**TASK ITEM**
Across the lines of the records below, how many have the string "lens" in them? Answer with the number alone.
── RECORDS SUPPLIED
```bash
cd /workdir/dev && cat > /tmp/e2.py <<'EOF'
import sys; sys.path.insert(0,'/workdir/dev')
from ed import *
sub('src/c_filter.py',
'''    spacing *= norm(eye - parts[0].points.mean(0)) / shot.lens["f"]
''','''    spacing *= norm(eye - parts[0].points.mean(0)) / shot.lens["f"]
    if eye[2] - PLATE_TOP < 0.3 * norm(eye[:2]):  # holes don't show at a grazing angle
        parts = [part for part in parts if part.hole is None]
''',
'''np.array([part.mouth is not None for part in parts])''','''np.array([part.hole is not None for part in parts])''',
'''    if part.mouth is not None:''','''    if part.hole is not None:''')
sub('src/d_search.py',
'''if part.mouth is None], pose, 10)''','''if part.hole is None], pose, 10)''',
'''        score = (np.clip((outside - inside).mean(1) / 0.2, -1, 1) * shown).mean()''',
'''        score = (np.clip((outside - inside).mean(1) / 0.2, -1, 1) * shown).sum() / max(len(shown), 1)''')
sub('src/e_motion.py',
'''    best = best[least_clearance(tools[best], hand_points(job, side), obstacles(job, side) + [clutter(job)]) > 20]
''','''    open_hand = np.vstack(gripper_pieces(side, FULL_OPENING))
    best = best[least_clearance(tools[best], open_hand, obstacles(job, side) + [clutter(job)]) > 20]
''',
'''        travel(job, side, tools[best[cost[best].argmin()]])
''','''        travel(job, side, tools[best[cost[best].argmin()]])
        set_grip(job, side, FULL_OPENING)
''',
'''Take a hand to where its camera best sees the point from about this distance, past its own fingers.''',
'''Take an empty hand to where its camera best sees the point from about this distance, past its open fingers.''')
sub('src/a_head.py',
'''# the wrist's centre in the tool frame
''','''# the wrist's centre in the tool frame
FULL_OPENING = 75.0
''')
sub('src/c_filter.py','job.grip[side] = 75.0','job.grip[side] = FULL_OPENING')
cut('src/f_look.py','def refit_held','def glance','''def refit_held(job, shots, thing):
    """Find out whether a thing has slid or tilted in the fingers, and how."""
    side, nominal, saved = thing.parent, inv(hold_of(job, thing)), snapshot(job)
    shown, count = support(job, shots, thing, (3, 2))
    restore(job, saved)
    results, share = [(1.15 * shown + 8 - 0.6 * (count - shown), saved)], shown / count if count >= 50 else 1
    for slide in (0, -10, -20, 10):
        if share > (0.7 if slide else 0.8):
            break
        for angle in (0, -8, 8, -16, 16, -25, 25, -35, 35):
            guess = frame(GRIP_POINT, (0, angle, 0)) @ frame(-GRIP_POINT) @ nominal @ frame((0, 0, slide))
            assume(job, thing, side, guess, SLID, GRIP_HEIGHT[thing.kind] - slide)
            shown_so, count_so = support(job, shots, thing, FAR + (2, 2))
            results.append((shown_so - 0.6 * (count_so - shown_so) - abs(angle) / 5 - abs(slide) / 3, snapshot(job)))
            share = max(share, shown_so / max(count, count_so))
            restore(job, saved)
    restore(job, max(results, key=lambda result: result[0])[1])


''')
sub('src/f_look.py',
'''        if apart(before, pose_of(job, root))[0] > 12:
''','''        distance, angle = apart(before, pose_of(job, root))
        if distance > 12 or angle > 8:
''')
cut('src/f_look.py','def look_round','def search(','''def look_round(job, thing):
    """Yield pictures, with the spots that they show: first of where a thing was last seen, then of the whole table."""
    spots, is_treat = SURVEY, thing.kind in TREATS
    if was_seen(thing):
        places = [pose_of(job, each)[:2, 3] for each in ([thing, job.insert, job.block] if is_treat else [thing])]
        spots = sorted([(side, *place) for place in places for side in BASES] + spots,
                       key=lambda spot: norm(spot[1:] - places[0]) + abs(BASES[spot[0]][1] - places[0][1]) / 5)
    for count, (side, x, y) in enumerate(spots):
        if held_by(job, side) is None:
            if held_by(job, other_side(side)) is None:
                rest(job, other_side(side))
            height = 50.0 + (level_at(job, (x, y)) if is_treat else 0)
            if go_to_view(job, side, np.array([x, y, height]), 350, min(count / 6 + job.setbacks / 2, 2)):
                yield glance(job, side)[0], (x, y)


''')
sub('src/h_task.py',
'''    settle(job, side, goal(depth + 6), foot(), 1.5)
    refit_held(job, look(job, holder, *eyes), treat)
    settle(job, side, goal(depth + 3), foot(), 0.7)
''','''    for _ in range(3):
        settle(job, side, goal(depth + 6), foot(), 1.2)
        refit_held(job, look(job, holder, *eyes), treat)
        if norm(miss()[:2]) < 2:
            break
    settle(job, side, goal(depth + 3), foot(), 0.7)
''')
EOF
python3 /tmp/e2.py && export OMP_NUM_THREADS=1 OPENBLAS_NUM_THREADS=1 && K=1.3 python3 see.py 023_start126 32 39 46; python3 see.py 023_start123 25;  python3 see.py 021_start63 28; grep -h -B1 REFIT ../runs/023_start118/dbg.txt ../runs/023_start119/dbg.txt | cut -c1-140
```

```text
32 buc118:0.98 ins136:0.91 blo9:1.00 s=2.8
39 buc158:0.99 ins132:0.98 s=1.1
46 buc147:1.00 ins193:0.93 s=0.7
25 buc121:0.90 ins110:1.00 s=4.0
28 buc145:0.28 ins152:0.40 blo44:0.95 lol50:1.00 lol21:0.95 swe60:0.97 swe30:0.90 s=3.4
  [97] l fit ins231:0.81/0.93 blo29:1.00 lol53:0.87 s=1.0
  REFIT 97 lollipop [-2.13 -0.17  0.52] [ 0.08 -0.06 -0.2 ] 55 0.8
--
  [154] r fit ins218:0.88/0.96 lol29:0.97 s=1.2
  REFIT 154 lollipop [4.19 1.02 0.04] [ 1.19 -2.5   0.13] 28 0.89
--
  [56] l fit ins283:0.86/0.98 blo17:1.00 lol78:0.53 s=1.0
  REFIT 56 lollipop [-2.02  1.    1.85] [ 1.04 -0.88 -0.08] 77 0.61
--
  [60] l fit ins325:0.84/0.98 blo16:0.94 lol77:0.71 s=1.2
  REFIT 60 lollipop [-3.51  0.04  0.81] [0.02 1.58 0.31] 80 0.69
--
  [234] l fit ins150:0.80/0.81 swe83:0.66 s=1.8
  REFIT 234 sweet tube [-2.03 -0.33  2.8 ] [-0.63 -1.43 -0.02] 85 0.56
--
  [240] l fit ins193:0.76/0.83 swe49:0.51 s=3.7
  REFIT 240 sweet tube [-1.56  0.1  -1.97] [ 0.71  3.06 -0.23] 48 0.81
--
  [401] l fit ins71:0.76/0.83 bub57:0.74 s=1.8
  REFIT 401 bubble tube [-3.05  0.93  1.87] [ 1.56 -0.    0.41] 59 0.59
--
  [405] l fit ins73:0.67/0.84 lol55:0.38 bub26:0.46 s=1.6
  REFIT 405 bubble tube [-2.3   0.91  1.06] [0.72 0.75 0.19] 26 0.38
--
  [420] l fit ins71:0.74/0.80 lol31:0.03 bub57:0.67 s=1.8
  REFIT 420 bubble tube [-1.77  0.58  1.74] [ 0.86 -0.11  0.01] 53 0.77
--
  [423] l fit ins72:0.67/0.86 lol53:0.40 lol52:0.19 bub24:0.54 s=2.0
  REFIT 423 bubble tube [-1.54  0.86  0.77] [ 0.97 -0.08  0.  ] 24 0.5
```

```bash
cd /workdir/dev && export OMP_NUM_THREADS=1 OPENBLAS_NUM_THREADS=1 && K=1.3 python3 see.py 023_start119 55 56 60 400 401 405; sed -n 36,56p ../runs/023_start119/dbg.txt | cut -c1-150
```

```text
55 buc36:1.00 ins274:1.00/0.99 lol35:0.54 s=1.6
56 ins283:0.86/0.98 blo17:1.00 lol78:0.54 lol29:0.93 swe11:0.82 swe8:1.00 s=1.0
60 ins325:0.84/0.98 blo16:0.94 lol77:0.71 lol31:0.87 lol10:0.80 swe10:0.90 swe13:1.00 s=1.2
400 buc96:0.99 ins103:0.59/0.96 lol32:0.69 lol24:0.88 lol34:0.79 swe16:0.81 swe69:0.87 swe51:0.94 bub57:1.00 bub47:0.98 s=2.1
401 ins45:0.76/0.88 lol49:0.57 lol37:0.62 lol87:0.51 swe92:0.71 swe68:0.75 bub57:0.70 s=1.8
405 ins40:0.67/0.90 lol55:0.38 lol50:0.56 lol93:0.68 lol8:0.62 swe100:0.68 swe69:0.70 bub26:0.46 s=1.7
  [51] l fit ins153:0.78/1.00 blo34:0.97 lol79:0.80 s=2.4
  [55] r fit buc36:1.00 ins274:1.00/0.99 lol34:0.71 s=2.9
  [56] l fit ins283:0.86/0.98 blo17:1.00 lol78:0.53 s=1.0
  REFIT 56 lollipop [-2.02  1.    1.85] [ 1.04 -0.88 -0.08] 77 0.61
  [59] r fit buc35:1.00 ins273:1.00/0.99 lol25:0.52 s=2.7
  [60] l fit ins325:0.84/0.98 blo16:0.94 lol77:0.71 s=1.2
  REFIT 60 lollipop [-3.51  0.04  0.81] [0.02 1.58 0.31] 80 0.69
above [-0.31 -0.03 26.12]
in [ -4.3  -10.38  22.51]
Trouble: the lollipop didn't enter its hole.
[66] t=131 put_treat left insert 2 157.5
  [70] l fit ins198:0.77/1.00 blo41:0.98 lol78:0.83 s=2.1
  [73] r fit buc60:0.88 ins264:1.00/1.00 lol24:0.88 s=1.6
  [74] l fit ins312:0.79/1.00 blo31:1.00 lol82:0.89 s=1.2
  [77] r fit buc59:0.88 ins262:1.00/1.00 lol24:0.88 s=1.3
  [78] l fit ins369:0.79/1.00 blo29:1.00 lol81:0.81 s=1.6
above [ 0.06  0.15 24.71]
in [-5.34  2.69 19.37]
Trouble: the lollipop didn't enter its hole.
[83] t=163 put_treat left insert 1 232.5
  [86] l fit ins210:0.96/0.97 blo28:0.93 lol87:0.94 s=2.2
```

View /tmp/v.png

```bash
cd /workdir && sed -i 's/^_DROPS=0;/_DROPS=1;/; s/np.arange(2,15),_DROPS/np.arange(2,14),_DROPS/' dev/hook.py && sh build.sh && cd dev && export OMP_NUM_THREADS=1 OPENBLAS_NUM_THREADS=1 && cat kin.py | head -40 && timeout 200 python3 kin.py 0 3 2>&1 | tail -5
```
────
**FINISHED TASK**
2